After that we fashioned a litter from the tent and its poles, and placed Maram upon it. We covered him against the rising sun. A little more work sufficed to secure the litter to one of the pack-horses, who would drag it atilt across the sand.
Then we set out again toward the northwest. We were all so tired that we had to fight to keep from falling off our horses. Maidro announced that we had so little water left, we must forbear eating altogether. None of us, I thought, except perhaps Kane, had any appetite left. I couldn't think of food; in truth, I could hardly think of water. As we made our way miles farther into the glaring sands of the Tar Harath, all my attention concentrated on Maram. Bound to his litter and wrapped up like a mummy that remained somehow alive, he moved up one dune and down the next; from time to time, he would call out to us a single word: 'Vraddi!'
And then there came a time when he called out no more. Master Juwain dismounted and determined that Maram had fallen into the deep sleep that sometimes precedes the even deeper sleep of death.
'Even if Estrella can find water,' Sunji said to me as we crested one of the endless dunes, 'I don't think it will help Maram now.'
'I don't think the udra mazda will find water,' Maidro said.
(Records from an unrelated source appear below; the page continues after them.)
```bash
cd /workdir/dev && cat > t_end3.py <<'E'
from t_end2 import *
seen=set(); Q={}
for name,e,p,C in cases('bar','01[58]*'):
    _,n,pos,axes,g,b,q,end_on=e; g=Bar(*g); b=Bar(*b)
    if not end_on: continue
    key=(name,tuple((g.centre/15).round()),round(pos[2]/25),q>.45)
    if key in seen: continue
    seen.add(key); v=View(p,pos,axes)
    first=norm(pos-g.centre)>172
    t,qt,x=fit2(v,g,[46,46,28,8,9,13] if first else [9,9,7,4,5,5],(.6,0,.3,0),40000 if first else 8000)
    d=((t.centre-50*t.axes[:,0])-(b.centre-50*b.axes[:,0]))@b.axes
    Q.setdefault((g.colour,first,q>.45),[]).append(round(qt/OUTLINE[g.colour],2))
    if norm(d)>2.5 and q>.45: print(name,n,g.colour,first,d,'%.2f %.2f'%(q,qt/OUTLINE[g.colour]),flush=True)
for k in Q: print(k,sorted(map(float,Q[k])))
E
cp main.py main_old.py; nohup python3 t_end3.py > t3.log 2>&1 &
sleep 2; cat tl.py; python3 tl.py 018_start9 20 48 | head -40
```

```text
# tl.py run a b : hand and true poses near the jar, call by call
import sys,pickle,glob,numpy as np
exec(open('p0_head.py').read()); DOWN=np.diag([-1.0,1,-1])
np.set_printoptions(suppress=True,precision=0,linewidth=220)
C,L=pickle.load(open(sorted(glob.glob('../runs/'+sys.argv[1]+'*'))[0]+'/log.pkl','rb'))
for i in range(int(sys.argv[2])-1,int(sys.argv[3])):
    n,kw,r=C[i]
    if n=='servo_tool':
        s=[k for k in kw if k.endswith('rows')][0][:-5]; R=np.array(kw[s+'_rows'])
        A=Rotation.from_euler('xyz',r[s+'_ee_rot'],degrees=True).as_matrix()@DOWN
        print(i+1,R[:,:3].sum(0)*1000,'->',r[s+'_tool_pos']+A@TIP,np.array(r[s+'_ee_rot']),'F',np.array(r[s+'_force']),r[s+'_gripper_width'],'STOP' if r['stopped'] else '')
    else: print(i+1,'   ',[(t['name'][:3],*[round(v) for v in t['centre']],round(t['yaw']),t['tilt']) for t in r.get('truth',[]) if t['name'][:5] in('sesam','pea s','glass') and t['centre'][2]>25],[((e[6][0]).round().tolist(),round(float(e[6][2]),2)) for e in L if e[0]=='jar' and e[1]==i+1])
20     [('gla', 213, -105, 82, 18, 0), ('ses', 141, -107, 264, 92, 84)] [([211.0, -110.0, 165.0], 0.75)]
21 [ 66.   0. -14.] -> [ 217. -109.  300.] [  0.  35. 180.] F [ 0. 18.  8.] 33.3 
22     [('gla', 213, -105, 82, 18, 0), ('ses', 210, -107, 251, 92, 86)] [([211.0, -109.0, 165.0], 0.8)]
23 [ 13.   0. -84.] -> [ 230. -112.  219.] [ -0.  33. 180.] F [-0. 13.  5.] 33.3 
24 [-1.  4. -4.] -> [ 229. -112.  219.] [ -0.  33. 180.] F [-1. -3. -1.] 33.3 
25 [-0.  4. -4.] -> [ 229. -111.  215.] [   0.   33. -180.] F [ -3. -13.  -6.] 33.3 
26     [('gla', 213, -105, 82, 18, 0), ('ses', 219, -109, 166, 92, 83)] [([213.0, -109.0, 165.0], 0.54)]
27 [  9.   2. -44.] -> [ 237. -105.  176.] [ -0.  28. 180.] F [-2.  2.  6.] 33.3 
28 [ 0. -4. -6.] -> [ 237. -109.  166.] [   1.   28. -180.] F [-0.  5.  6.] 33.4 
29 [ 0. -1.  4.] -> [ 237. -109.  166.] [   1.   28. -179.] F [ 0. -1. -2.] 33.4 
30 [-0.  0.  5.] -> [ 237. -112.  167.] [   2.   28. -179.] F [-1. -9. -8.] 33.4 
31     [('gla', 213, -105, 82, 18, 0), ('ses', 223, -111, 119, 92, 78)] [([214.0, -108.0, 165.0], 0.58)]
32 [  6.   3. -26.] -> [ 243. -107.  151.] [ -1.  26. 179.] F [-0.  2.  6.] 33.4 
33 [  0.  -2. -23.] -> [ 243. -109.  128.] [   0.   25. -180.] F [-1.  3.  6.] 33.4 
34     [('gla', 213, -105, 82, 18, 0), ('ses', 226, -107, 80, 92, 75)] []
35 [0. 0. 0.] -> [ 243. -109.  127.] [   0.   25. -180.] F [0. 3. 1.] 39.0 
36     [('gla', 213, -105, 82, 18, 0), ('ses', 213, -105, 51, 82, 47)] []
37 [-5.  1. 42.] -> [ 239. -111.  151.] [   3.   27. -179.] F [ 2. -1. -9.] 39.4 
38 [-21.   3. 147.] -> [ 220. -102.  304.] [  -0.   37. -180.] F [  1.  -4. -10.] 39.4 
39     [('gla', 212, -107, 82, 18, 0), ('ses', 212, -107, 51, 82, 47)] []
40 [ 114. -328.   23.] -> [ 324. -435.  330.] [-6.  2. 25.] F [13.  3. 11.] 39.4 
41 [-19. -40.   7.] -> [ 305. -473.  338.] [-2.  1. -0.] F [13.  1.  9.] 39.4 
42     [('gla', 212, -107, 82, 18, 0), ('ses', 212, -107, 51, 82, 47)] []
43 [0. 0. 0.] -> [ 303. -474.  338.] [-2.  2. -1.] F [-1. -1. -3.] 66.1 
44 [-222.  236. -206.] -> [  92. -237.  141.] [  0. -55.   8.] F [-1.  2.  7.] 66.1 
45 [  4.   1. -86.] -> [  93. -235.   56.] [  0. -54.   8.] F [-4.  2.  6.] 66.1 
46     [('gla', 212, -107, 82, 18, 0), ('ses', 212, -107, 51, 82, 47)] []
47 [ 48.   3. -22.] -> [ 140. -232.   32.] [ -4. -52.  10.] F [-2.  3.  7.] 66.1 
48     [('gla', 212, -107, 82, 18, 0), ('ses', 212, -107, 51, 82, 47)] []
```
He sat on his wasted horse staring out at the sun-seared distances. 'It is growing only hotter, and the glare more hellish by the mile.'
Estrella, almost as weak as a newborn, found the strength to urge her horse onward, across the blazing sands. I followed her; I tried to follow my dimly-remembered sense that there was a union of opposites: good and evil; brightness and dark; moisture and drought.
Then we came up on top of another dune, and my urge to turn back from the fiery wasteland before us burned me like the kirax in my blood. I felt this urge to retreat flaring inside my compan- ions and the four Avari, as well. I was so tired, fevered and thirsty that I could barely see. It seemed that We were riding on and on into a wavering emptiness. The air was sick with flat; it seemed to bend the hellish light and distort it in strange ways. Mirages swirled in the distance and then vanished into nothingness.
Something powerful seized hold of me, as of a great hand wrapped around my spine. I knew that I had experienced this strange sensation before, but I could not quite remember where. And then Estrella pointed into the heart of the terrible brilliance ahead of us. In the shimmering light there, I thought could make out flashes of green that looked like trees.
'The sun has addled your wits,' Sunji said to me when I mentioned this. He squinted into the dazzling distances and shook his head. 'It is the madness that precedes sunstroke. We should pitch our tents and take shelter before it grows even hotter.'
I gazed down at Maram, bound to his litter, and I said, 'No, we must go on.'
It was Master Juwain who noticed the clouds above us: all puffy and white, and drifting in from the east, west and south toward a point just beyond the impossibly bright horizon.
'Strange,' Master Juwain murmured. 'How very strange!'
Liljana, who sat next to him on top of her exhausted horse, seemed to read his thoughts, and she said, 'Can it be that one of the Vilds lies here?'
At the look of puzzlement in Sunji's and Maidro's eyes, she told of the magic woods called Vilds that could be found at certain secret places in the world.